State legislature vs. TPWD
Published 10:27 pm Wednesday, March 18, 2015
- Texas state legislators have proposed a law that would give tournament exceptions to college and high school fishing tournaments in Southeast Texas.
If Texas legislators want to do something really useful they would make a law that prevents them from filing bills concerning things they have no business being involved in.
Better yet, and I am repeating myself here, maybe instead of meeting every two years they only go to Austin every four years. Then maybe they would be too busy worrying about important matters like education funding and taxes so that they leave other things like hunting and fishing alone.
In 1983, at the bequest of the state’s hunters and fishermen, the Legislature passed the Wildlife Conservation Act that gives Texas Parks and Wildlife Department the authority to manage fisheries and wildlife in all counties.
Has that stopped legislators from meddling? Not in the least. Every two years like clockwork several legislators are going to file some sort of bill that circumvents the department’s regulations. Never are they in the best interest of the resource or the majority of the state’s hunters and fishermen. They are always some special interest item to placate the interest of a few voters back home no matter the ripple affect might.
The latest, HB 1979, is not the most egregious of these types of bills ever filed. Introduced by Rep. Dade Phelan of Port Neches it is asking for a bass tournament exemption on the length limit of bass for the lower portion of the Neches and Sabine rivers in six far southeastern counties.
The bill would specifically exempt only participants in high school or college bass tournaments, and would allow them to weigh fish two inches smaller than the regular limit.
It is easy to get behind the cause of high school and college fishing. It is just as easy to disagree with a regulation change that benefits one group over another if for no other reason than everyone else will sooner or later be asking why not them.
Through the years the department has consistently fought back against tournament exemptions. Most often the request has involved Lake Fork where a highly restrictive slot limit has limited the number of big fish being brought to the scales. The complaint was that the lake’s limit meant that for the most part fishermen would be weighing 2-pound bass.

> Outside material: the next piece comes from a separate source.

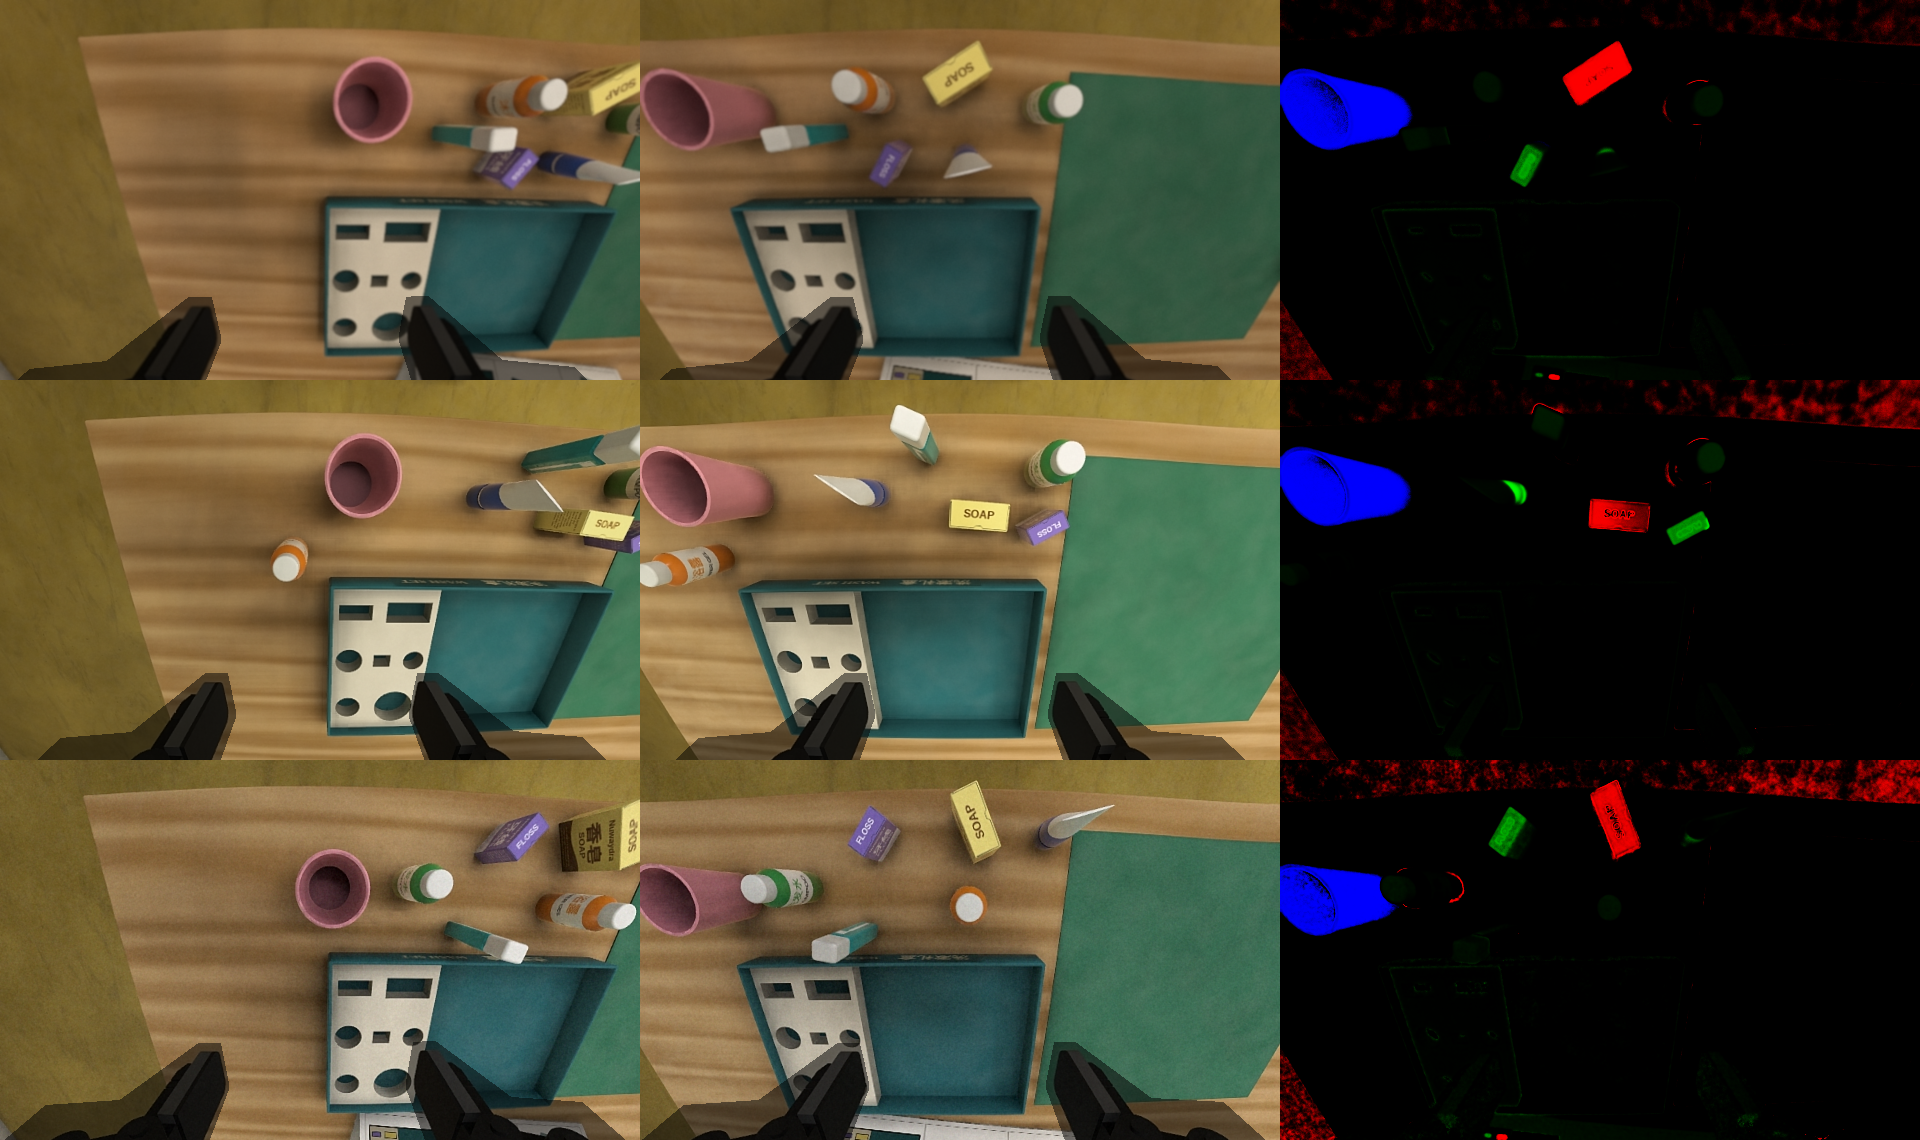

Yet, while TPWD continues to say no, the number of tournaments held on the lake has swelled, and in some cases they have become the biggest events in the state based on the number of entries.
Those wanting to have tournaments on Fork, and other lakes around the state with similar regulations, have gotten around the slot limit by either holding big bass events or so-called paper tournaments where bass are caught, weighed and measured before being immediately released back into the lake.
What paper tournaments lack in excitement at the weigh-in, they make up for it in the potential stringers fishermen can record. Nothing is a better example than last year’s Toyota Texas Bass Classic that was won by Keith Combs with 110 pounds.
Another organization, Major League Fishing, has also created a successful model for tournament fishing on lakes with restricted limits.
This piece of legislation is the result of an individual request to TPWD that was denied. Not willing to accept that response, the person sought and found a legislator that was willing to carry it. It is not the first time, nor will it be the last, that a politician prostitutes themselves for a vote. Normally, the bill is introduced knowing it will be shot down, but the politician has done his duty for a constituent.
If the legislation were to pass, bet that it won’t be the last of its kind.
In its opposition to tournament exemptions, TPWD always sites a study it conducted in 1999 in which two tournaments were simulated on Lake Fork. One was catch and release, the other included the typical end of the day weigh in. Fish from the weigh-in were held up to three days and mortality rose to 40 percent.
Will two inches make a big impact on the number of fish brought to a weigh-in on a river system versus a lake? Possibly, but then the local high school or college football team would score more points if the field was only 80 yards instead of 100.
Changing the rules, even slightly, is akin to giving a team a participation trophy when they finish fifth so their feelings are hurt. A better plan would be to teach the fishermen that conservation is more important than tournament results.
And what if a 12-inch limit doesn’t produce whatever is deemed an appropriate number? Should the exemption be dropped to 10 inches or maybe eight?
The rules are the rules for everyone, tournament fishermen, weekender and once a year.
That apparently is not the way things work in politics.